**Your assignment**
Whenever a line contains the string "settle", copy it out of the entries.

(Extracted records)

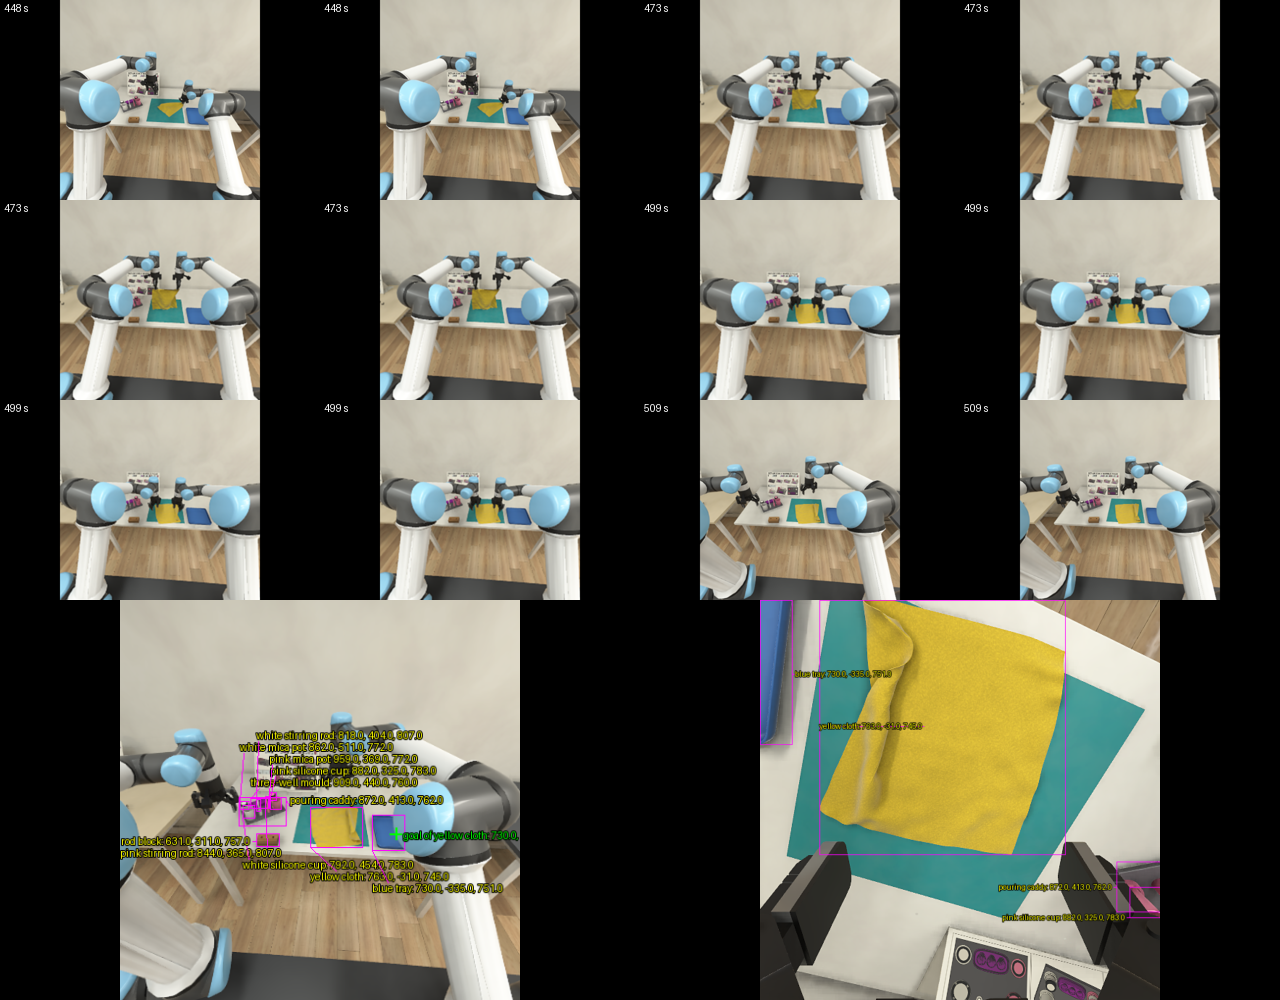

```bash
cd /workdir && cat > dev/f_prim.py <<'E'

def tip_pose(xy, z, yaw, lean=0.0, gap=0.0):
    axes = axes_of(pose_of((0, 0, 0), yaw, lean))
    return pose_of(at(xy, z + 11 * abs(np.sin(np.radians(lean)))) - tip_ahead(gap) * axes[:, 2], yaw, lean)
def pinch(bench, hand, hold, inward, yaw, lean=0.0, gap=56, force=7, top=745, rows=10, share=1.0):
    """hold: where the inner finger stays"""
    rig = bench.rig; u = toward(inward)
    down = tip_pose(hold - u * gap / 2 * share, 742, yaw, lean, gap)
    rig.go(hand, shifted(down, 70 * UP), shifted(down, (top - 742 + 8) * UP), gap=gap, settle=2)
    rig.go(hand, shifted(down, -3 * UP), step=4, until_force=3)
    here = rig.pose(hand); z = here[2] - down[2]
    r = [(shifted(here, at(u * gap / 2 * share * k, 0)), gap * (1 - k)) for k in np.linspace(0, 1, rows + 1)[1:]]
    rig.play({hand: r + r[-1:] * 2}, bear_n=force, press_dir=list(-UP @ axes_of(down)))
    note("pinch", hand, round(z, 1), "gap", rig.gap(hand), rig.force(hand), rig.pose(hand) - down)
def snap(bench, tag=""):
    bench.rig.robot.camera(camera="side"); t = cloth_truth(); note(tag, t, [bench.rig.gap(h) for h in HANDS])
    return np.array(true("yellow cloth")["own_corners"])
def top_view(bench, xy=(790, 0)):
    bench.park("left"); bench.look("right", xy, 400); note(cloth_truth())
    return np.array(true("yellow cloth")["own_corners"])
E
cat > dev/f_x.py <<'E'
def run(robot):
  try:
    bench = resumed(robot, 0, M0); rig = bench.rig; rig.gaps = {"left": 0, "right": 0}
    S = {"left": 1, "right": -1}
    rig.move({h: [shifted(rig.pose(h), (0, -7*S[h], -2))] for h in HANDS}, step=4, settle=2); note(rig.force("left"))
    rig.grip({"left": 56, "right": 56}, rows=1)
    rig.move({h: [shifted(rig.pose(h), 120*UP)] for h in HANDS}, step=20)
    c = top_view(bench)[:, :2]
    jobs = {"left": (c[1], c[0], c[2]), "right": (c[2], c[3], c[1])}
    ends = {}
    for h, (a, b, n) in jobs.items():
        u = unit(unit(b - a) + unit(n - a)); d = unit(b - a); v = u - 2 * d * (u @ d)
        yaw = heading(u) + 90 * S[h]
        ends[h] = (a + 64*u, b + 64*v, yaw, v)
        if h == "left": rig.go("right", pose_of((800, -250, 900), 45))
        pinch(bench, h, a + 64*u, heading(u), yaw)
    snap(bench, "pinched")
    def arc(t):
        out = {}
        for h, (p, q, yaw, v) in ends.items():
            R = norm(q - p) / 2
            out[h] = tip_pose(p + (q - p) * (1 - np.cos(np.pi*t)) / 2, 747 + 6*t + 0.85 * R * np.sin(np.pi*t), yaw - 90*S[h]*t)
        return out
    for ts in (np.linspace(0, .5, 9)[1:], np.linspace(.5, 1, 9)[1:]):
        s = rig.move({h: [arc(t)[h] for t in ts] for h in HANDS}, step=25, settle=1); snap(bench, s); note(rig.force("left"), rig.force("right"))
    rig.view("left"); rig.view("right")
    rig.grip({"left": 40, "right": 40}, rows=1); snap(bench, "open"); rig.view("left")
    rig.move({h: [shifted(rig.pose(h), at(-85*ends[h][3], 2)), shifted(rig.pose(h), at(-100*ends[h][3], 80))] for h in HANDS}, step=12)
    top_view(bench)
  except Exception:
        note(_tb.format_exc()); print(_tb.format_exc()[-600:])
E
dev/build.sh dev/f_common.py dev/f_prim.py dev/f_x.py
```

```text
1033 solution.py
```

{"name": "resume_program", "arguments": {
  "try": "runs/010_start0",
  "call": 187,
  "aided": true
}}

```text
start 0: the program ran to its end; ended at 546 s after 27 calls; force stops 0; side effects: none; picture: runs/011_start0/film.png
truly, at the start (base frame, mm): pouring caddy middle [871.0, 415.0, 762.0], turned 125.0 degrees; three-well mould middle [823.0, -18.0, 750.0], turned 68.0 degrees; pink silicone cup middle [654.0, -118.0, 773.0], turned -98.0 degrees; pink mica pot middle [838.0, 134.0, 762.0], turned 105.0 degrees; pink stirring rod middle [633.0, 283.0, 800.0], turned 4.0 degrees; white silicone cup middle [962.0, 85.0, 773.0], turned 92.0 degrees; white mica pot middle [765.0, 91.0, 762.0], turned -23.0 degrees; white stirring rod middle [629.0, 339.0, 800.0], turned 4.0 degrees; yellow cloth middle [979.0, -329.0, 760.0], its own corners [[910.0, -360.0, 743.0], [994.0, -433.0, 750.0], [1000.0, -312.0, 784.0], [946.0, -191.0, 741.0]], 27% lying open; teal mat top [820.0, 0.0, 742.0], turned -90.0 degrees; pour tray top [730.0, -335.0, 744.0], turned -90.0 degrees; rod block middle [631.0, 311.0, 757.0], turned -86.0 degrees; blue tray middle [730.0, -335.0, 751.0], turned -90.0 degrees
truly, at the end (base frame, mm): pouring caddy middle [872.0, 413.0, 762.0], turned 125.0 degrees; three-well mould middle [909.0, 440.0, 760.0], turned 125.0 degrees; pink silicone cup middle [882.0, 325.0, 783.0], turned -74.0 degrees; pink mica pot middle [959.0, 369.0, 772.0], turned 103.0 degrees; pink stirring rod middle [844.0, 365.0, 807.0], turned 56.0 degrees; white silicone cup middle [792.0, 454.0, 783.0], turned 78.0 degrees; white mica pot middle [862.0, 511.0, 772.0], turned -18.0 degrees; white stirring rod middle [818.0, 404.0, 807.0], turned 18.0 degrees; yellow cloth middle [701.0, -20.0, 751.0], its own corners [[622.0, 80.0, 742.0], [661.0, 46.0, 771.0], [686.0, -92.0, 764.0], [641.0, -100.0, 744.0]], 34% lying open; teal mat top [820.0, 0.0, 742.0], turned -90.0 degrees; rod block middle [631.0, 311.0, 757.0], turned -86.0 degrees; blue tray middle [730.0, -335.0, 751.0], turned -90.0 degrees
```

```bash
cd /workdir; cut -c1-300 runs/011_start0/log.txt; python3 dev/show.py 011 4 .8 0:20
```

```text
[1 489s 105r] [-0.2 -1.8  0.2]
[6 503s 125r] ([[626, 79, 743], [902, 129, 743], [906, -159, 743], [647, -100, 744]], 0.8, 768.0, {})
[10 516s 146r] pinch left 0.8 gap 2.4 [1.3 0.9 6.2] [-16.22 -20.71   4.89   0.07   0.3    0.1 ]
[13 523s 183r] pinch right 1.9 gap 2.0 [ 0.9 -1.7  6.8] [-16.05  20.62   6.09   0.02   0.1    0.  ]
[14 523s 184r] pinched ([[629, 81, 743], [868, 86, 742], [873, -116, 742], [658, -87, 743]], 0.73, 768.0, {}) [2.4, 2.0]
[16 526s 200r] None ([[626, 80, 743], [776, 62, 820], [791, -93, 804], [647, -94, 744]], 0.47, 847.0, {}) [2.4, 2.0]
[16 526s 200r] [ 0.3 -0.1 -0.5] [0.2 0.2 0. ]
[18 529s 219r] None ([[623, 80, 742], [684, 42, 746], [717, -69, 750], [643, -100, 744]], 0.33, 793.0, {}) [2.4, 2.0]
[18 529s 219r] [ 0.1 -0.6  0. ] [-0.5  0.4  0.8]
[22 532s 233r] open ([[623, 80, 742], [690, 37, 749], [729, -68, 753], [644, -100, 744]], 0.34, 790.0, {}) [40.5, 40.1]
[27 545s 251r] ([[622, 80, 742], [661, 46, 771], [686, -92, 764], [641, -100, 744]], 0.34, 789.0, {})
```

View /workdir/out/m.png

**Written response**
    rig.go(hand, shifted(down, 70 * UP), shifted(down, (top - 742 + 8) * UP), gap=gap, settle=2)
    rig.move({h: [shifted(rig.pose(h), (0, -7*S[h], -2))] for h in HANDS}, step=4, settle=2); note(rig.force("left"))
        s = rig.move({h: [arc(t)[h] for t in ts] for h in HANDS}, step=25, settle=1); snap(bench, s); note(rig.force("left"), rig.force("right"))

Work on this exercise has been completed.